Watching from a distance on a hillcrest south of the battle, the Grasshopper sharf could see some of the fight going on around the Texark artillery pieces. Texark was temporarily in trouble, and he was pleased. Demon Light hoped to influence the outcome of the battle by moving warriors about in a menacing way from time to time without actually exposing them to fire. His only intention at the moment was to keep the wagons from being captured by anyone except himself, although if he got them, the Grasshopper had no pressing need for extra ammunition, and the horde’s arsenal was already wealthy in new guns. He was not opposed to giving the gleps guns, if it became possible. Now it seemed it might be possible. It was clear that the Texark force was being harassed from the rear. The fact surprised him as much as it did the Texarki.

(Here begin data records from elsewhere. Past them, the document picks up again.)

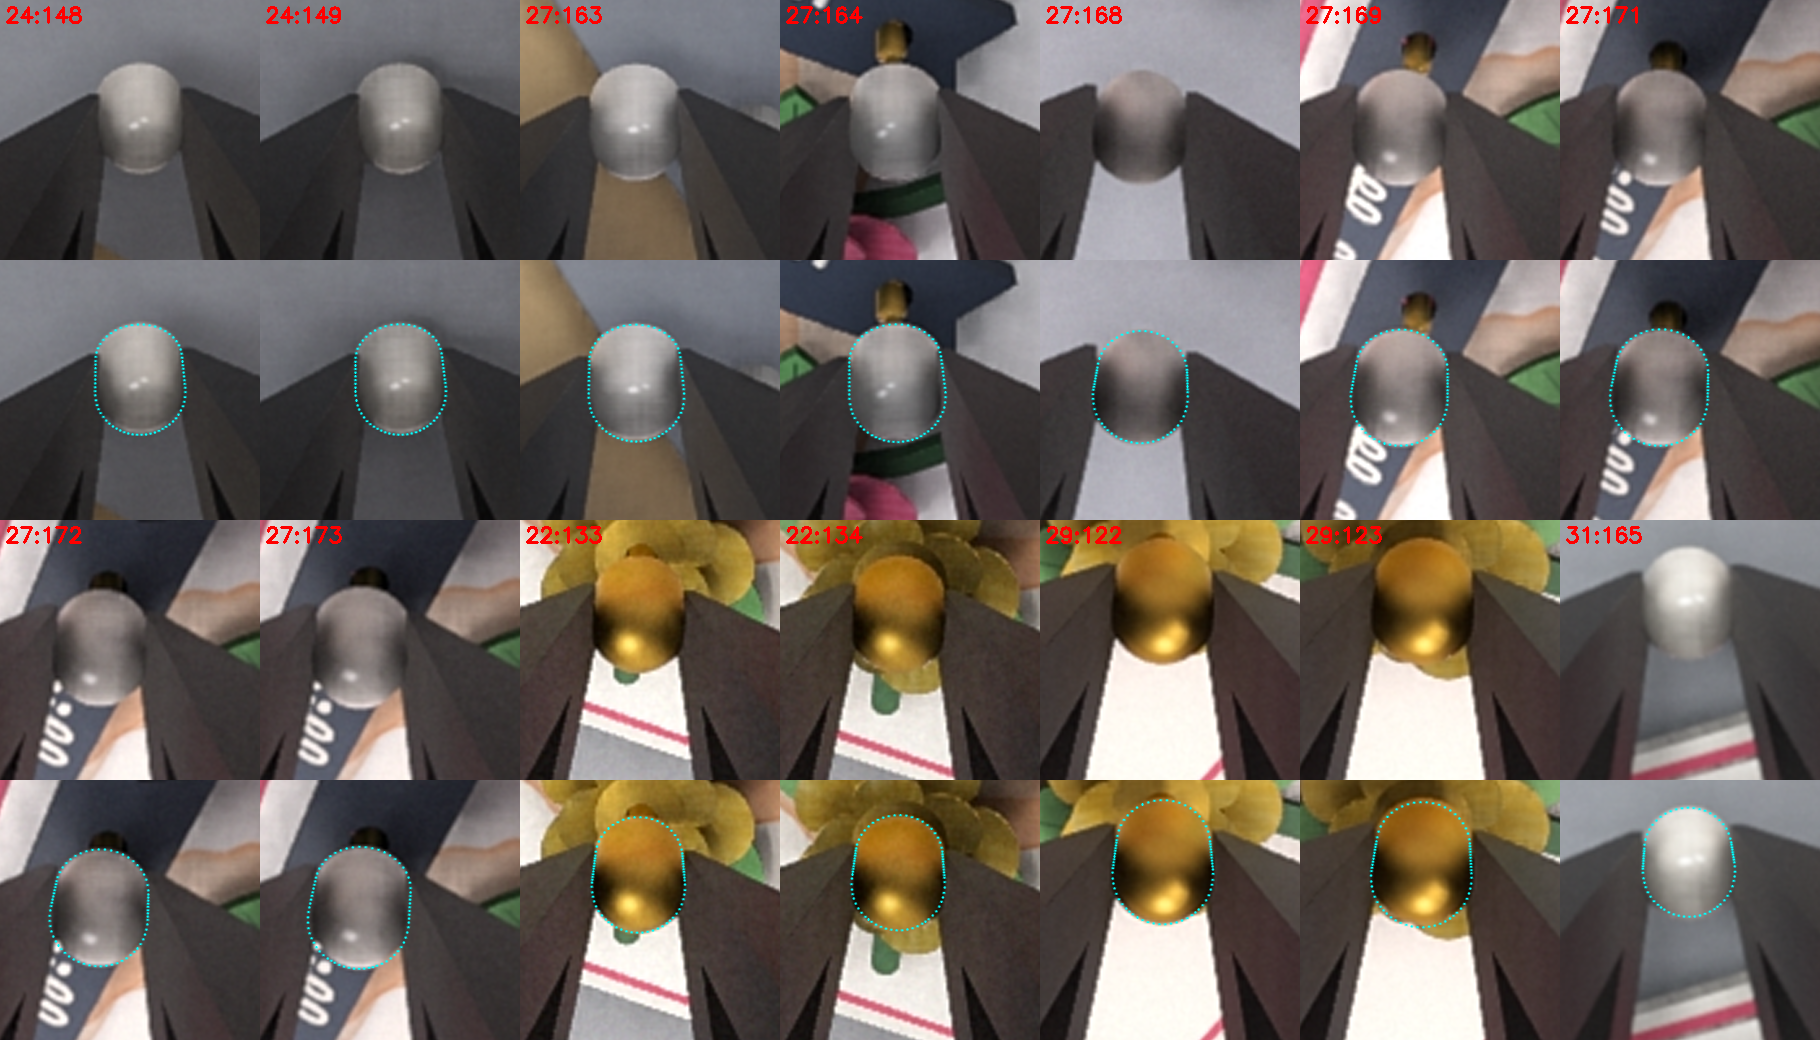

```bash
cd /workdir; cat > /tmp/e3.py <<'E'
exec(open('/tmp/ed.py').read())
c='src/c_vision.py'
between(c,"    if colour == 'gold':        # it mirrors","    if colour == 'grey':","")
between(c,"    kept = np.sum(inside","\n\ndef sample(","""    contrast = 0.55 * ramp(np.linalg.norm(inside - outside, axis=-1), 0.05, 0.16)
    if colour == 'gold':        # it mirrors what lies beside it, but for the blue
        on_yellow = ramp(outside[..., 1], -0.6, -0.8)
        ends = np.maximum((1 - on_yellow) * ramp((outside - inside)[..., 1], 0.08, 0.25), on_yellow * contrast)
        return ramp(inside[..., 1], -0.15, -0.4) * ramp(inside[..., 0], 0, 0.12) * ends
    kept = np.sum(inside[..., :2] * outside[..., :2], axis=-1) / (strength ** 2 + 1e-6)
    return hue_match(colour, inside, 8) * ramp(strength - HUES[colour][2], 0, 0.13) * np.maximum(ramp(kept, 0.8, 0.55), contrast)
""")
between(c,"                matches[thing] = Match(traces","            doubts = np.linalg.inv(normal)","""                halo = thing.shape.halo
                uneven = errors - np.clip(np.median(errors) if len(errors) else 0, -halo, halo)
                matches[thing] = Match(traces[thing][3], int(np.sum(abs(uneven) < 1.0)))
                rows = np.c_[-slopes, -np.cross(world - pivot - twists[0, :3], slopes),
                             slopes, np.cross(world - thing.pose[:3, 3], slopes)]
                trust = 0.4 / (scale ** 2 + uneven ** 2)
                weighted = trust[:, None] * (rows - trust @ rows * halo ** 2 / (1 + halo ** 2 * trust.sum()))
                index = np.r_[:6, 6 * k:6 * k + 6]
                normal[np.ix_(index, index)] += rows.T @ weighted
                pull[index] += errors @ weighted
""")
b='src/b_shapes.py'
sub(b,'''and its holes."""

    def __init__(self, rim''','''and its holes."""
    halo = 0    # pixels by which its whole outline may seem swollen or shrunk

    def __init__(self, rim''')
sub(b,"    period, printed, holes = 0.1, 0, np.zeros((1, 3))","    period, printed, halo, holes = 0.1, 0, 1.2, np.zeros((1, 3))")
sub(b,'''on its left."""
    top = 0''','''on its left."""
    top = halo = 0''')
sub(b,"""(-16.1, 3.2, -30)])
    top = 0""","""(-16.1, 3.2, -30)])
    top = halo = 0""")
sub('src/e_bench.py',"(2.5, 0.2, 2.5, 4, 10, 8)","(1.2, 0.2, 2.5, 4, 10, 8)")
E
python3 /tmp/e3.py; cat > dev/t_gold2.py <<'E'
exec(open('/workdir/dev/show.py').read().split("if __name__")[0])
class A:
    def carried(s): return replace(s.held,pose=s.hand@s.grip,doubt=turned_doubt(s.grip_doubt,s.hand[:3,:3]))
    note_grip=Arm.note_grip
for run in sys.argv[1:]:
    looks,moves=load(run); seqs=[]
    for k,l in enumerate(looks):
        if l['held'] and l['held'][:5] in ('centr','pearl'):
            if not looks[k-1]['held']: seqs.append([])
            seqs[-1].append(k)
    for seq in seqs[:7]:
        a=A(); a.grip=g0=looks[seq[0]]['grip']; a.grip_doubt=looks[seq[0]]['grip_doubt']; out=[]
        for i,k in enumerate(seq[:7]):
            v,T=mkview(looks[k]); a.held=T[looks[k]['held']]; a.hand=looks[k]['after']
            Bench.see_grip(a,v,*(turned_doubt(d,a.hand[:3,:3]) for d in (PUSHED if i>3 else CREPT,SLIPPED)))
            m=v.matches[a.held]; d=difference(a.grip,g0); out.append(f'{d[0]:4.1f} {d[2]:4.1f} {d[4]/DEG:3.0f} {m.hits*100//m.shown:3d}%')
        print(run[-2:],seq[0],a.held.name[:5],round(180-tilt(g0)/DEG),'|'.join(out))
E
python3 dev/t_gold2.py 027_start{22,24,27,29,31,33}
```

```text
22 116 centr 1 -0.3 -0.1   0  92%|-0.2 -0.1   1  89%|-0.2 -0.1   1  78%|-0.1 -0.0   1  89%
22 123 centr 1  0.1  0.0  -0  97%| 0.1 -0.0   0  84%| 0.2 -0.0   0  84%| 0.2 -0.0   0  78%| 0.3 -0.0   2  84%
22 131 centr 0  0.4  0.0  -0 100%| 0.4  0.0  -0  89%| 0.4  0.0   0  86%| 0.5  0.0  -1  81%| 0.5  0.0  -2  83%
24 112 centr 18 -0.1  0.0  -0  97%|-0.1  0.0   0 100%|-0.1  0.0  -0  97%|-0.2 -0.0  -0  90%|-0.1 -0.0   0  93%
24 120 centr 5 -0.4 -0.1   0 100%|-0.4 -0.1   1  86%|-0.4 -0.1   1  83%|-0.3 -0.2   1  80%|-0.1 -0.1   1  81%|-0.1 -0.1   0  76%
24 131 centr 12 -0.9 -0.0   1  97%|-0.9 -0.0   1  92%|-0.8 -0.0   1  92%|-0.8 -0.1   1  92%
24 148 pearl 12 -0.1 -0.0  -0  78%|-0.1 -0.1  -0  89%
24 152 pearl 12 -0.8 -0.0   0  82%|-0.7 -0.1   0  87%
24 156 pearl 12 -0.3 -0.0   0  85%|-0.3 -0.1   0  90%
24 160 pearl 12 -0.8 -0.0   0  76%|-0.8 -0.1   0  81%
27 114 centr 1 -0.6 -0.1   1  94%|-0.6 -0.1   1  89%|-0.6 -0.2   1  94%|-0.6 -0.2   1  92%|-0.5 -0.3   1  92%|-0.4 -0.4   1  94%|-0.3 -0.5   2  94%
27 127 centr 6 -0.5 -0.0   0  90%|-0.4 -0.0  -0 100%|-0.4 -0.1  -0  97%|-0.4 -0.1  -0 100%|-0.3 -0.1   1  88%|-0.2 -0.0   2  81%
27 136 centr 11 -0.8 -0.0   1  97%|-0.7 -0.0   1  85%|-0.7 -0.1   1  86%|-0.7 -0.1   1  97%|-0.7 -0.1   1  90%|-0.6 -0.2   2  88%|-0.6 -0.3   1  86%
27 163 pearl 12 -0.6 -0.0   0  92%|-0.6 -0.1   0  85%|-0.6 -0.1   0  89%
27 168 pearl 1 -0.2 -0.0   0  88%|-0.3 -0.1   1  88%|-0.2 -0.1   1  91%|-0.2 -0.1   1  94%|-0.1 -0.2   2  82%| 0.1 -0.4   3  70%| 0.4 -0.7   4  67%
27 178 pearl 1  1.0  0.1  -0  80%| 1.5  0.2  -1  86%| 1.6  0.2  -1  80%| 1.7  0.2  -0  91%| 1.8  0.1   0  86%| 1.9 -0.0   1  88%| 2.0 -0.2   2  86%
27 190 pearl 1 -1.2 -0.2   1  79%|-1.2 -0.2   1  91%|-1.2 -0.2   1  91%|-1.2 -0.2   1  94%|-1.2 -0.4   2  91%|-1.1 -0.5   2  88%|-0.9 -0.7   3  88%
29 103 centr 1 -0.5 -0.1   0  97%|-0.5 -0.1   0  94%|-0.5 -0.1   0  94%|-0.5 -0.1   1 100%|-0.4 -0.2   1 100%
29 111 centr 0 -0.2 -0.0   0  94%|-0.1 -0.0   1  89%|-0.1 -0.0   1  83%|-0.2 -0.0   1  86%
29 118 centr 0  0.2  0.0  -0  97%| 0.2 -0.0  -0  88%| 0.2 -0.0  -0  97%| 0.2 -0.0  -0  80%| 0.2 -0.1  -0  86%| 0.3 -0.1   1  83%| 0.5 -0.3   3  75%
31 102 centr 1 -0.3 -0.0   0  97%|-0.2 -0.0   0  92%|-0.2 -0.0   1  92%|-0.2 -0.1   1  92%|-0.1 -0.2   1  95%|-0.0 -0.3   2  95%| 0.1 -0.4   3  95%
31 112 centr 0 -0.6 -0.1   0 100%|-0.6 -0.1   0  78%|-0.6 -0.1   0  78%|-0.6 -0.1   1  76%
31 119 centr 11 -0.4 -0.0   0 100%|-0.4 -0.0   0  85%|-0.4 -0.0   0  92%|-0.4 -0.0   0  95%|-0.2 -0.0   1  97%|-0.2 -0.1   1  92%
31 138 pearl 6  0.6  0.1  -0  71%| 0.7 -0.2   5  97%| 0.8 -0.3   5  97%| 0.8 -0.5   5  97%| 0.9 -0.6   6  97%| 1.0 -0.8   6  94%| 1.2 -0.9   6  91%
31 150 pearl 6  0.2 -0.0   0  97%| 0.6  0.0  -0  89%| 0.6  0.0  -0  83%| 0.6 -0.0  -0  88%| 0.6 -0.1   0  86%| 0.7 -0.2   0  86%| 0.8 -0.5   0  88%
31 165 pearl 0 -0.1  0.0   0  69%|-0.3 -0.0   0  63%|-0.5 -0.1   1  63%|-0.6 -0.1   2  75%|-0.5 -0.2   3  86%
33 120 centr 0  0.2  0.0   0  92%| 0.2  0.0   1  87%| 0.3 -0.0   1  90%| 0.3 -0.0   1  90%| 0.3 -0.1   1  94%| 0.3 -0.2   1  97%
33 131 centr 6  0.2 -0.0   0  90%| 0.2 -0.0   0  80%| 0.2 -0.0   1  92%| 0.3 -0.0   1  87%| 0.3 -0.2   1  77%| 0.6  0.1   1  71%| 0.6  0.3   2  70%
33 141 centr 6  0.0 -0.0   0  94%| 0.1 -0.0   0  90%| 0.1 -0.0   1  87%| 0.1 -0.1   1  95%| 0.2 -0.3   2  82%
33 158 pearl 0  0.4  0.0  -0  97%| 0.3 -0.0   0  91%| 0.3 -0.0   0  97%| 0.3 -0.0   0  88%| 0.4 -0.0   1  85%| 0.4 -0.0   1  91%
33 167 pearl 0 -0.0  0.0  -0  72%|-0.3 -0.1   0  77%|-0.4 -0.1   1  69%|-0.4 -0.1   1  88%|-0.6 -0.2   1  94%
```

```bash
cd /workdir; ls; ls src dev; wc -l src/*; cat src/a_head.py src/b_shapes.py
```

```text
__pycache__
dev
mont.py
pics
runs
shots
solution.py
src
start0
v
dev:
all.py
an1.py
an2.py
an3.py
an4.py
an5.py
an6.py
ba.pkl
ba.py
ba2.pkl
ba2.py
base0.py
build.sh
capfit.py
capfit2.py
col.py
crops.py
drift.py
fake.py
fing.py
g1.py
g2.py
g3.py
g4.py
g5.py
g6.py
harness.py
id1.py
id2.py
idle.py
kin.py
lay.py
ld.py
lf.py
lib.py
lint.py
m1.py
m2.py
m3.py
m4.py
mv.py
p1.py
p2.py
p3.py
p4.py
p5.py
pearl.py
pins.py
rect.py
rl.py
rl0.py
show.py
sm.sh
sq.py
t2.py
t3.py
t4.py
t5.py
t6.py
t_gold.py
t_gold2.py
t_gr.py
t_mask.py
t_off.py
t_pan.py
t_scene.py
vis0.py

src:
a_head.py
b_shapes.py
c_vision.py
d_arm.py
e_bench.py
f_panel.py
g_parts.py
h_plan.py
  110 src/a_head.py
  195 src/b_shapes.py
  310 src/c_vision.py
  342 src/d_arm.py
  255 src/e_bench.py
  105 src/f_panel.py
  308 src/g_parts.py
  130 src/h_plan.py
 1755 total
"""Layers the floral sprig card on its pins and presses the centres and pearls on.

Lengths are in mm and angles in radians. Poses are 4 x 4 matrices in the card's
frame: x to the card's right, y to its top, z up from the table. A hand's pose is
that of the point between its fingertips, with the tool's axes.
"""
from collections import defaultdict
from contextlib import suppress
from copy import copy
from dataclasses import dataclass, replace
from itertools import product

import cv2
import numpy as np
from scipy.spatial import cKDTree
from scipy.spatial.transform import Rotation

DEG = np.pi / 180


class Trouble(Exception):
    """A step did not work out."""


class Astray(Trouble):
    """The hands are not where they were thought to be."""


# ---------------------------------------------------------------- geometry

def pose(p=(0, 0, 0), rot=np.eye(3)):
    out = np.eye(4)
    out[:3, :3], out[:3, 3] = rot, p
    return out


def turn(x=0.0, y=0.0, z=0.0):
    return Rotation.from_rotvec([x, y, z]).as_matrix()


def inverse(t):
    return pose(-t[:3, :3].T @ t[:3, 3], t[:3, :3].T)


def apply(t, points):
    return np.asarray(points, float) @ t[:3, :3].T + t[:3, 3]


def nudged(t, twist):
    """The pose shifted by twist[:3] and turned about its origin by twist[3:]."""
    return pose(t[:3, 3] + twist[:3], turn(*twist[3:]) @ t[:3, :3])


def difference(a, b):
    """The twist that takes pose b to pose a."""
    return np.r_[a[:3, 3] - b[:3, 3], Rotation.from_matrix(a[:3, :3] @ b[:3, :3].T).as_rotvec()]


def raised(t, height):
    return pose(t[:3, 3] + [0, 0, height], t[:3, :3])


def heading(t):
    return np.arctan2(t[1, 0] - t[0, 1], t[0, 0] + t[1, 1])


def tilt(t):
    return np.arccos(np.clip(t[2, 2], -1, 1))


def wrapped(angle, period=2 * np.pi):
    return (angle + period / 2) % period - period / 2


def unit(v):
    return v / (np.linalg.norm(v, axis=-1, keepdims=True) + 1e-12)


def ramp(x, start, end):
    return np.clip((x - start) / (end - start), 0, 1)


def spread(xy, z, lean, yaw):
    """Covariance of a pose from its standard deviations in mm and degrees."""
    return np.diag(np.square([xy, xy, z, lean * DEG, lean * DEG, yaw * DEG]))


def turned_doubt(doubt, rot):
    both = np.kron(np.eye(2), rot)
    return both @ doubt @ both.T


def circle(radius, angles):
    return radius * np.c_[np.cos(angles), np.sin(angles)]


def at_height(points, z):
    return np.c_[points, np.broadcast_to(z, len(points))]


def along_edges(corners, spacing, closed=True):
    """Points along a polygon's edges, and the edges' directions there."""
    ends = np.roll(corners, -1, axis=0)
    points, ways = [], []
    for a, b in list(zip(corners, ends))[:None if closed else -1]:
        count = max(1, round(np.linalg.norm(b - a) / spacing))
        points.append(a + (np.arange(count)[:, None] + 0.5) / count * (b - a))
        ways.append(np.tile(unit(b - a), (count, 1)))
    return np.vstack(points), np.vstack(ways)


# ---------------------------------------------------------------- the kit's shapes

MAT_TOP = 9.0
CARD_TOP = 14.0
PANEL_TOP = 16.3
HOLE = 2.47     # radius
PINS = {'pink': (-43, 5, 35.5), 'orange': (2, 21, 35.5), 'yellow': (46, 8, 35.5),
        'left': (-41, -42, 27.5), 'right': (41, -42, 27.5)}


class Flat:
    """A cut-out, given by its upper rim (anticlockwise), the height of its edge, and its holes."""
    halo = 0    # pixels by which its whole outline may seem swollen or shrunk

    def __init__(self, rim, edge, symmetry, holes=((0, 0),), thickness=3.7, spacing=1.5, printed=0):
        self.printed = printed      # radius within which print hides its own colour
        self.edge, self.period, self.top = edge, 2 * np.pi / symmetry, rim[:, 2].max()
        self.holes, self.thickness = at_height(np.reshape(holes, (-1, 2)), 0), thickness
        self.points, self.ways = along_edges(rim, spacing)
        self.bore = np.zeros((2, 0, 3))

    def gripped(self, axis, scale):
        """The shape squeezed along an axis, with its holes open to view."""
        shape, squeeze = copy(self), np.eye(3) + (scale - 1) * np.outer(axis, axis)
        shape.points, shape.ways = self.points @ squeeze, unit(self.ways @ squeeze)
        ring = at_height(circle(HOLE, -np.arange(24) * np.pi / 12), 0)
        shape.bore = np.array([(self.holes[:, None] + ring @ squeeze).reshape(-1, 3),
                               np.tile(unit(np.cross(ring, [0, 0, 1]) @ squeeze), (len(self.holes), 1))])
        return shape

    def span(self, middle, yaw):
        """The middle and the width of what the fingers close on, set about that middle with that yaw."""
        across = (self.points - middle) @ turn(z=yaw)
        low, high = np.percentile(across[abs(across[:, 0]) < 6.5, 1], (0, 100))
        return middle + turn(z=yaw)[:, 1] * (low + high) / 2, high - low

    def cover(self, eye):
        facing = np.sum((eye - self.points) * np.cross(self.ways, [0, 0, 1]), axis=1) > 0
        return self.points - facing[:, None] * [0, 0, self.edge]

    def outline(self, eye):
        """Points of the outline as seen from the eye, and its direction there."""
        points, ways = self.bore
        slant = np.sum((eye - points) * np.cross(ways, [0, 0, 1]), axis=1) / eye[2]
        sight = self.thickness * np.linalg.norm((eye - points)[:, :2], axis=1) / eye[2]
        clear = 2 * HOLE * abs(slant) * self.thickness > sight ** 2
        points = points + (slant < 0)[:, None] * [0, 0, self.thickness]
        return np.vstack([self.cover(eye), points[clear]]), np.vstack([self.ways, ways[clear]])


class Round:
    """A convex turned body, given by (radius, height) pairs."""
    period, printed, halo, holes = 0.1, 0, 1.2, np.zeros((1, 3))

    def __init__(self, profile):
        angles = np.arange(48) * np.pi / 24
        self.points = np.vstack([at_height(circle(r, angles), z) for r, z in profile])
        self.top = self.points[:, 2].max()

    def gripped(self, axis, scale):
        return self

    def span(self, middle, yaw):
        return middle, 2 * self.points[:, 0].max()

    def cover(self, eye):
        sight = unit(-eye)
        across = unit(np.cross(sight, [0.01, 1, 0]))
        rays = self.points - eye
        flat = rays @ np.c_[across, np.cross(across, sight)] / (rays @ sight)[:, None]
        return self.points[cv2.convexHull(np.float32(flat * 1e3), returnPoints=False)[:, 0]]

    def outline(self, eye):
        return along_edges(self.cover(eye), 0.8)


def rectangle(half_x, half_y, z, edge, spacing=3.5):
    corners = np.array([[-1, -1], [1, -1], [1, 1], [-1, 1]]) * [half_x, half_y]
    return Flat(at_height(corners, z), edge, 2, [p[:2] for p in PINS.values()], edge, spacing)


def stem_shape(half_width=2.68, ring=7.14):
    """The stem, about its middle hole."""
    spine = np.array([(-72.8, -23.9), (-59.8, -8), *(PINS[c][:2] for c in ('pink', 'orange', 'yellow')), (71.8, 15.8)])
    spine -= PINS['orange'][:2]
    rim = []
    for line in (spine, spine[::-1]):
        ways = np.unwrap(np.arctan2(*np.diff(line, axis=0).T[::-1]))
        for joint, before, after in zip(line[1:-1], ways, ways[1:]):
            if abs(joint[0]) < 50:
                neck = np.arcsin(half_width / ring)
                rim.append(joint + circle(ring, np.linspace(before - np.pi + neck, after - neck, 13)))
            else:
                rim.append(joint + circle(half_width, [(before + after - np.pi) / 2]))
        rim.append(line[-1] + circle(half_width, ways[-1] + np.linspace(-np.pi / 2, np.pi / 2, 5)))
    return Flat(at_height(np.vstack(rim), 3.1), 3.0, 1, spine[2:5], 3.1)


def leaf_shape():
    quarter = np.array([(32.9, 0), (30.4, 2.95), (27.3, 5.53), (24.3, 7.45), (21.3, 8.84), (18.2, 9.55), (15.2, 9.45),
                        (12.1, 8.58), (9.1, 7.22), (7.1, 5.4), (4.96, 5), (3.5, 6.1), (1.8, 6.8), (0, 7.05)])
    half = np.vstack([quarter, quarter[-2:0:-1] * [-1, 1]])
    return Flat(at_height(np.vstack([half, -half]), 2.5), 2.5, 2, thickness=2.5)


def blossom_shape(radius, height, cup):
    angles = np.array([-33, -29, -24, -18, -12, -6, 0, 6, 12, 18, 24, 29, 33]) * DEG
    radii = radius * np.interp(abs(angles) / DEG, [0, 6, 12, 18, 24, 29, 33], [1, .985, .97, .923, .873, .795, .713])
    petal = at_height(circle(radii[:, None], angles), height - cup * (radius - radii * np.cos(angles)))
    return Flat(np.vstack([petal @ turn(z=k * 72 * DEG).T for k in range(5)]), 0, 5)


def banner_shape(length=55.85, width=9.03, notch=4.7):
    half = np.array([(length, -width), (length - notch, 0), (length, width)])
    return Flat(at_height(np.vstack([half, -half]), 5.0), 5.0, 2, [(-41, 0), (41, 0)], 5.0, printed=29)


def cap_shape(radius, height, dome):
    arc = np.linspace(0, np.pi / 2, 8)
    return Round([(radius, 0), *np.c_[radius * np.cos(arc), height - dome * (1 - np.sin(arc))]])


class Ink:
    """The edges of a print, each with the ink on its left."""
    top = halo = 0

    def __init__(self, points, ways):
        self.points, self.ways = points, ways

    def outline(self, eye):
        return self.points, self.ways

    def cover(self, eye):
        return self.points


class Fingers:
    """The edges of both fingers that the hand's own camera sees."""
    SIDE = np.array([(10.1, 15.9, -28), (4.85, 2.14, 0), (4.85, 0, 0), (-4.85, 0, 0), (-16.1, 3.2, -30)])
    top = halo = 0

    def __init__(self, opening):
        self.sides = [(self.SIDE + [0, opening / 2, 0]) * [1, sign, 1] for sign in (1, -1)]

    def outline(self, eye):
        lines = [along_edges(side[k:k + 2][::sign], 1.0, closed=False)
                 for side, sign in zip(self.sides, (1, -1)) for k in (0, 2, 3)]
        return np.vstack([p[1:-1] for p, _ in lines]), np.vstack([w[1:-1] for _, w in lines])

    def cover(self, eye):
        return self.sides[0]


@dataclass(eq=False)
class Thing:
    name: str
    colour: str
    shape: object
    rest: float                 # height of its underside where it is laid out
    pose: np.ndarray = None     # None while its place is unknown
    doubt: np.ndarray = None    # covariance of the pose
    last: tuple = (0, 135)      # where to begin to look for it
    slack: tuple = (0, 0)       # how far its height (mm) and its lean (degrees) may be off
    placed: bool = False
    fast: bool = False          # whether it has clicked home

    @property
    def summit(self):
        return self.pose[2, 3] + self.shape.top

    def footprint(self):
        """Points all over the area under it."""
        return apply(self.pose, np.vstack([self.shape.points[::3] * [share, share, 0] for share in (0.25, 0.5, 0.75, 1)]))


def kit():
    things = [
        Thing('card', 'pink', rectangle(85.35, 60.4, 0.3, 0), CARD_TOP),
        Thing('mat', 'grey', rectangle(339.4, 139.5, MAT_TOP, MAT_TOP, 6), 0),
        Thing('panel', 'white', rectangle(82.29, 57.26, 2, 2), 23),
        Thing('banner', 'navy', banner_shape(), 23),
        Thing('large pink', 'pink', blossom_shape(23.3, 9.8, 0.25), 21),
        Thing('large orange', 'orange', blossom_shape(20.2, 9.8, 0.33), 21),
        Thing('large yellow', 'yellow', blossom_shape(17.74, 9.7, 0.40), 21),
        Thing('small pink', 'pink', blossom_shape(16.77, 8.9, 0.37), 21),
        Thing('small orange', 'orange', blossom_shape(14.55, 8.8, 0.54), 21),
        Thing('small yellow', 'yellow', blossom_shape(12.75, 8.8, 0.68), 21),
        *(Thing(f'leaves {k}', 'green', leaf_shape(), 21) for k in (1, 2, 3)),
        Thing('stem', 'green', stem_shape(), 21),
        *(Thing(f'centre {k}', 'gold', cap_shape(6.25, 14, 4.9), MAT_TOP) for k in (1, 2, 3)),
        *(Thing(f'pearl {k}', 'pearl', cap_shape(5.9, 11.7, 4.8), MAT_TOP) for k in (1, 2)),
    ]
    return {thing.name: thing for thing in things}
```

Demon Light had warned them of Hadala’s expedition, but they had trusted him only enough to send two companies of cavalry, two of light horse, and a few artillery pieces to the region where he told them the townsmen would try a border crossing. Surprising to Eltür was the fact that many of the Texark troops were gleps, drafted from the Valley. They had not expected a glep attack from the rear, and had not come well prepared. They would regret not having taken him seriously enough. Such regret might incline them to trust him more next time. When he sent them amessage under a white flag, they had listened politely to the messenger as he laid claim to the contents of the wagons, and if this claim were honored, there would be no reason for hostilities. He had also warned the Texark commander that he was about to steal the townsmen’s horses. About the wagons, the commander gave a polite but evasive answer, and he smiled on the horse-theft project. In this situation, Demon Light was reluctant to attack his hereditary enemies except to prevent seizure of munitions.

Nothing prevented his enjoyment of the conflict unfolding before him except a report by a scout from his southwest detachment that a band of motherless ones had approached but stopped a few minutes’ ride away and occupied a hilltop there. To Bråm, they were a damn nuisance, and they too wanted the guns. He was aware that many of the motherless ones in the south part of the Wilddog lands had been armed by Dion and sent against the enemy in the Province, but these outlaws were far from that battle, and if they were able to get their hands on the new weapons, they were as likely to shoot at his people as at the Texarki, but they were even more likely to sell the fancy guns to the Hannegan, who had been slow in getting them.

Though it would spoil his view of the fight for a time, he decided to withdraw his detachment from the north where the fire was beginning to crowd his rear, then to skirt around the townsmen’s position and join all his forces together again between the militia and the outlaws. It would give other commanders something to wonder about, and the fires had become the Grasshopper’s allies, as the Grasshopper sharf knew they would when he practiced his family motto and set them. As he rode between the Valanans and a group of his own men to the west, he noticed with approval that the horses stolen from the wagoneers were being kept out of sight beyond a ridge. None of his warriors’ mounts were broken as draft horses, so seizing and keeping the grass-eaters’ animals was essential to his plans. He sent a messenger to tell his cousin to the west of him to post enough men to guard the horses and join the rest of the detachment with Eltür’s main force.

Sundown was approaching when the enemy resumed fire, and Cardinal Hadala was among the first to fall. Elswitch Gleaver rushed to his side, inspected his wound, which he seemed to find in the back, and turned to look around at the men. This time Blacktooth saw Gai-See lift his pistol again and shoot Major Gleaver in the forehead. At the same time, a high-pitched scream came from the rear. Ulad’s voice. The blade of Woosoh-Loh’s sword rose bloody into the air and fell again. Junior officers were shouting angrily.